Amicus - Purge shows up dangers with merger

Submitted by Anon on 25 March, 2006 - 2:49

By an AMICUS member

While the TGWU has started a process of consultation on the creation of a new super union, developments in the other two unions (AMICUS and GMB) could well undermine the project.

AMICUS is in the middle of a major witch hunt that threatens its already weak democracy. Three officials of the union have been issued with dismissal notices. Des Heemskerk, Jimmy Warne and Cathy Willis. The charges are unclear, but it appears they are accused of being involved in a “plot” to oust General Secretary Derek Simpson.

The bitter irony is, all three played an important role in helping to get Simpson elected in the first place.

Des was editor of the AMICUS Unity Gazette. The former Deputy Convenor at Ford Dagenham, he took a pay cut to work in the AMICUS campaigns department at Simpson’s request. Jimmy Warne was Gazette chair and former convenor at Swan Hunter. He was a member of the dissident group on the old AEEU executive that stopped the Blairite stooge Ken Jackson declaring Simpson’s election null and void. Cathy Willis suffered years of victimisation by the Jackson regime after it was discovered she was married to Phil Willis a leading AMICUS militant in the construction industry. Like the other two, she worked hard to get Simpson elected.

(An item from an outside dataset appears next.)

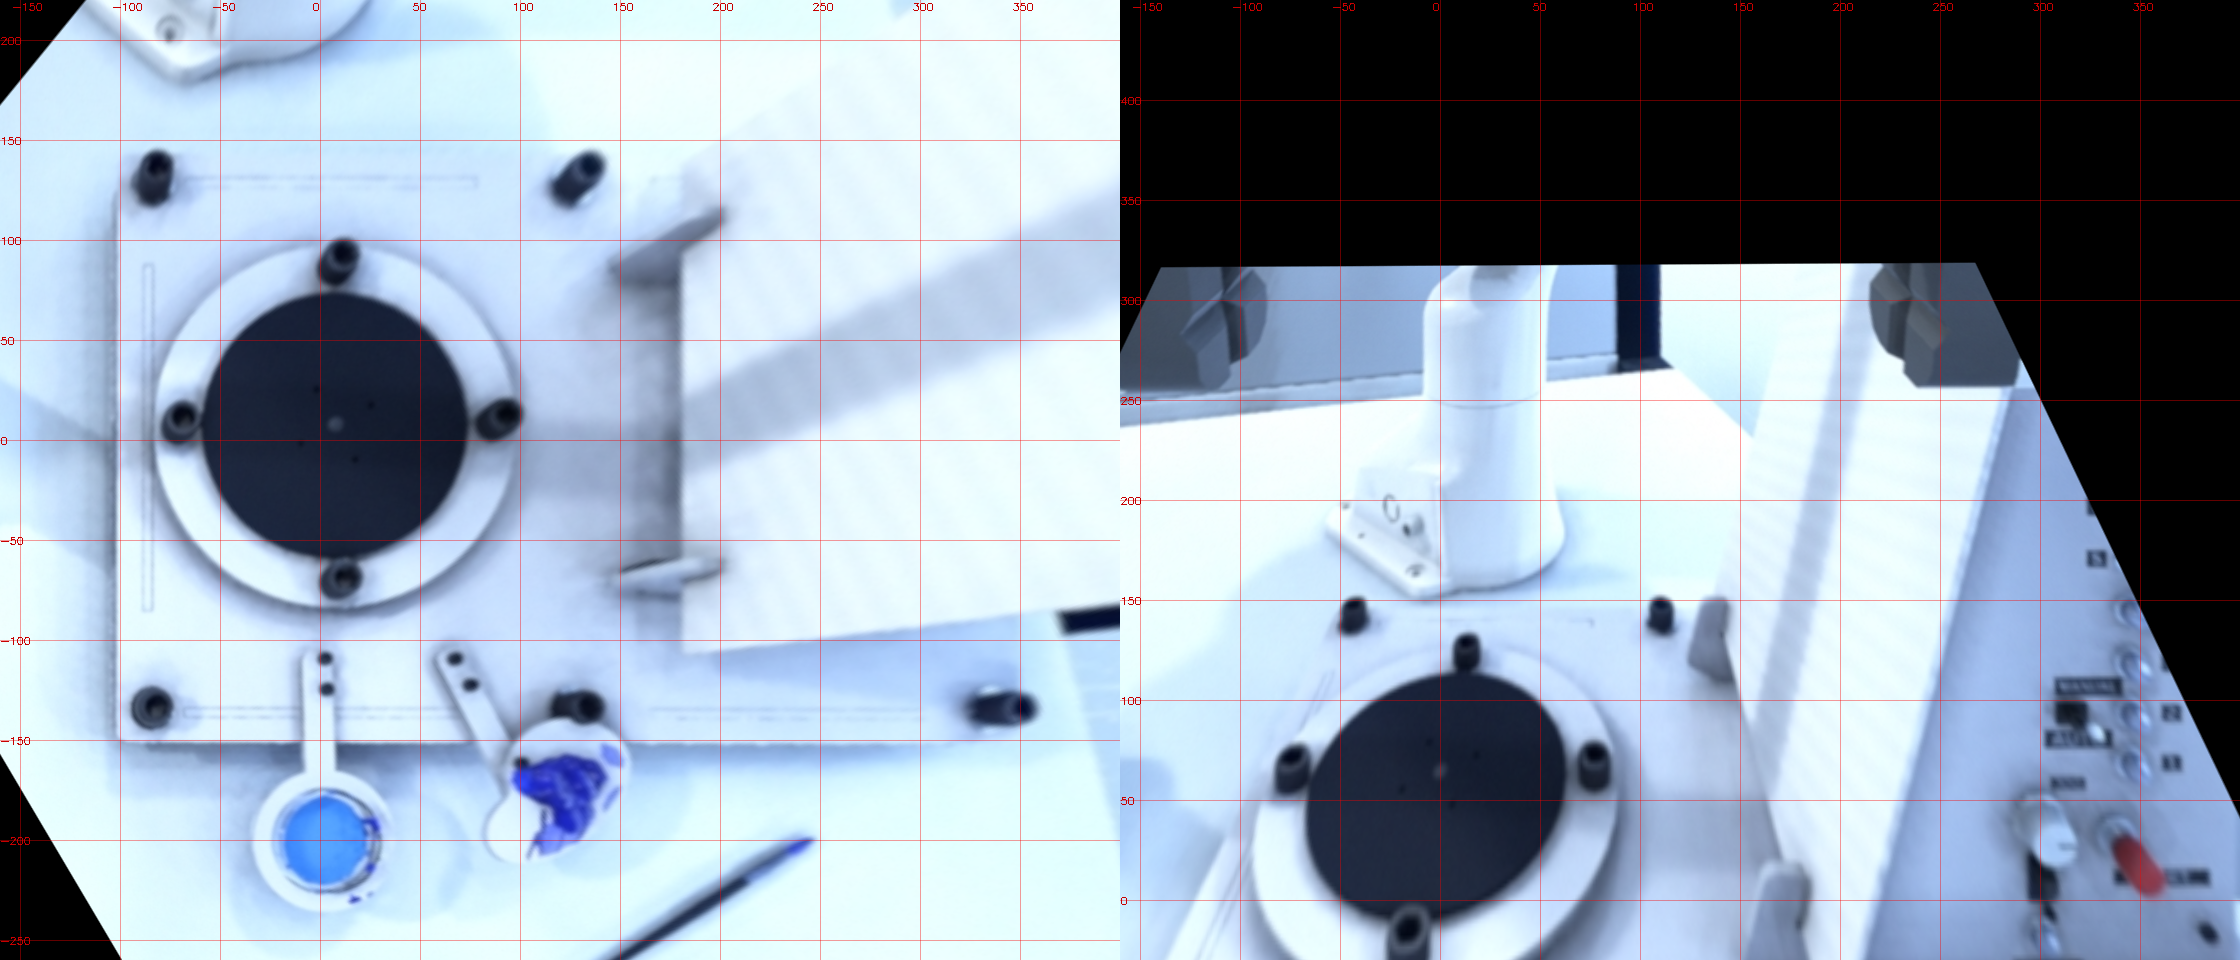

People close to the case believe that Simpson and his cronies know that the charges against the three won’t stack up at an Employment Tribunal, but don’t care. They would rather the union lose an unfair dismissal case than have articulate dissidents at HQ. Simpson wants to silence those within AMICUS who would fight for a democratic merged union, particularly over the issue of the election of officials.

The victimisation of the three is the latest in a series of attacks by Simpson and his supporters on the independent minded left activists who got him elected.

Though elected on a left ticket, to all intents and purposes Simpson has become the mouthpiece and tool of the old right wing AEEU bureaucracy that ran the union under Sir Ken Jackson. Simpson enjoys a certain degree of arbitrary power over other union officers, but lacks the political compass or industrial strategy to run the union.

The people behind Simpson want to form the new union in the image of AMICUS. The behaviour of the AMICUS reps on the Labour Party National Executive is equally bad. While Jack Dromey of the TGWU has been making life difficult for Blair by not covering up secret loans, Mike Griffiths of AMICUS, the self-styled main trade union fixer for the Blairites on the NEC, has been trying to undermine and isolate him. This is nothing new. Griffiths saved Blair’s bacon and stabbed the TGWU in the back at last year’s party conference by providing the formula under which the Labour party leadership stopped the NEC voting to support changing the law to legalise solidarity action.

The victory of the honest trade unionists in the recent TGWU elections means that the door is closed to deals that would see the GMB and TGWU regional barons sharing the spoils of merger. With a supportive executive Woodley is now free to continue the work of cleaning up the TGWU and imposing some basic financial and organisational accountability on regional secretaries (a few have fallen by the wayside in recent months). The continuation of this drive into a merged union is a prospect that is not exactly attractive to your average GMB regional secretary. So the line has gone out that the merger is “off” and best to ask no questions.

Serious socialists in all three unions should continue to make the case for merger because it makes industrial sense, but not for merger on any basis. We want a merger based on proper industrial organisation and strong rank and file control that can cut down to size Simpson, his cronies, and the rest of the officer caste.